ECLI:NL:CRVB:2009:BJ5412
Centrale Raad van Beroep
- Hoger beroep
- C.W.J. Schoor
- Rechtspraak.nl
Intrekking van WAO-uitkering en medische grondslag
In deze zaak gaat het om het hoger beroep van appellant tegen de uitspraak van de rechtbank ’s-Gravenhage, waarin de intrekking van zijn WAO-uitkering werd bevestigd. Appellant, die als jeugdwerker werkzaam was, meldde zich ziek op 12 juli 1993 met psychische klachten. Hij ontving vanaf 11 juli 1994 een WAO-uitkering, die laatstelijk was vastgesteld op een arbeidsongeschiktheid van 15 tot 25%.

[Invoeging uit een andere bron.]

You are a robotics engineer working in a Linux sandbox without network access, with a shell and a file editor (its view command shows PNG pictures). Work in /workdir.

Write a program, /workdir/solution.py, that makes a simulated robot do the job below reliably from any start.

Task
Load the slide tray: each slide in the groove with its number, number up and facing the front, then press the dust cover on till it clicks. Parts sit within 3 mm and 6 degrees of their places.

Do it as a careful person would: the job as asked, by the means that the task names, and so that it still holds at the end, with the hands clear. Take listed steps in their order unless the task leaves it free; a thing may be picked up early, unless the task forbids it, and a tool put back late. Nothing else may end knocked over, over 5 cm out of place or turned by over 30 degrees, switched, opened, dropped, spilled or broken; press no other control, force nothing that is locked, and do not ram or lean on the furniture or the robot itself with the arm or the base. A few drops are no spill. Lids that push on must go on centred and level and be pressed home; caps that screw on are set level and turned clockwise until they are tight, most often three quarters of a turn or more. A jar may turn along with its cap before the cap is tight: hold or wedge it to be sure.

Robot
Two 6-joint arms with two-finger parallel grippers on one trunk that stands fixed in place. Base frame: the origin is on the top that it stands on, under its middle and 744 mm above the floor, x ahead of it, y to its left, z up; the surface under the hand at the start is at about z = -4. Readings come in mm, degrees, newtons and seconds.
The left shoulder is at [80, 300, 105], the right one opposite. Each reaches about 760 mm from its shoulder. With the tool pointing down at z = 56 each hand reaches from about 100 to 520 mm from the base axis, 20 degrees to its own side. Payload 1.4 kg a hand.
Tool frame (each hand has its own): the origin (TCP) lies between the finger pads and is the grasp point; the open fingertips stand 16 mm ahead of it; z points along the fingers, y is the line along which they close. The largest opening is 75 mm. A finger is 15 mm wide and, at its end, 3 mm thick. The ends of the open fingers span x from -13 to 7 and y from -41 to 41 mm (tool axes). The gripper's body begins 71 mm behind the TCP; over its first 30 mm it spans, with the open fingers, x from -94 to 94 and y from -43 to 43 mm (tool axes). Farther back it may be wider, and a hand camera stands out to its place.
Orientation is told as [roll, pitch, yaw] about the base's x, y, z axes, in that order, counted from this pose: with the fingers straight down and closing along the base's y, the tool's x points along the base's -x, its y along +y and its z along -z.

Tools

In het kader van een herbeoordeling werd appellant op 3 april 2006 onderzocht door arts A.A. Rashidi, die persoonlijkheidsproblematiek vaststelde en beperkingen in de Functionele Mogelijkheden Lijst (FML) vastlegde. Het Uwv trok vervolgens de WAO-uitkering in met ingang van 20 augustus 2006. Appellant ging hiertegen in bezwaar, maar het bezwaar werd ongegrond verklaard. De rechtbank onderschreef de medische grondslag van het Uwv en verklaarde het beroep van appellant ongegrond.
In hoger beroep herhaalde de gemachtigde van appellant de eerder aangevoerde gronden, met de stelling dat het Uwv de visie van psychiater R.W. Jessurun had miskend, die appellant volledig arbeidsongeschikt achtte. De Centrale Raad van Beroep oordeelde echter dat er geen aanknopingspunten waren om de medische grondslag van het bestreden besluit te betwisten. De Raad bevestigde de eerdere uitspraak van de rechtbank, waarbij werd vastgesteld dat de medische geschiktheid van appellant voor de geduide functies voldoende was gemotiveerd.
De Raad concludeerde dat het hoger beroep niet slaagde en dat de aangevallen uitspraak diende te worden bevestigd. Er was geen aanleiding voor een veroordeling in proceskosten. De uitspraak werd openbaar gedaan op 14 augustus 2009.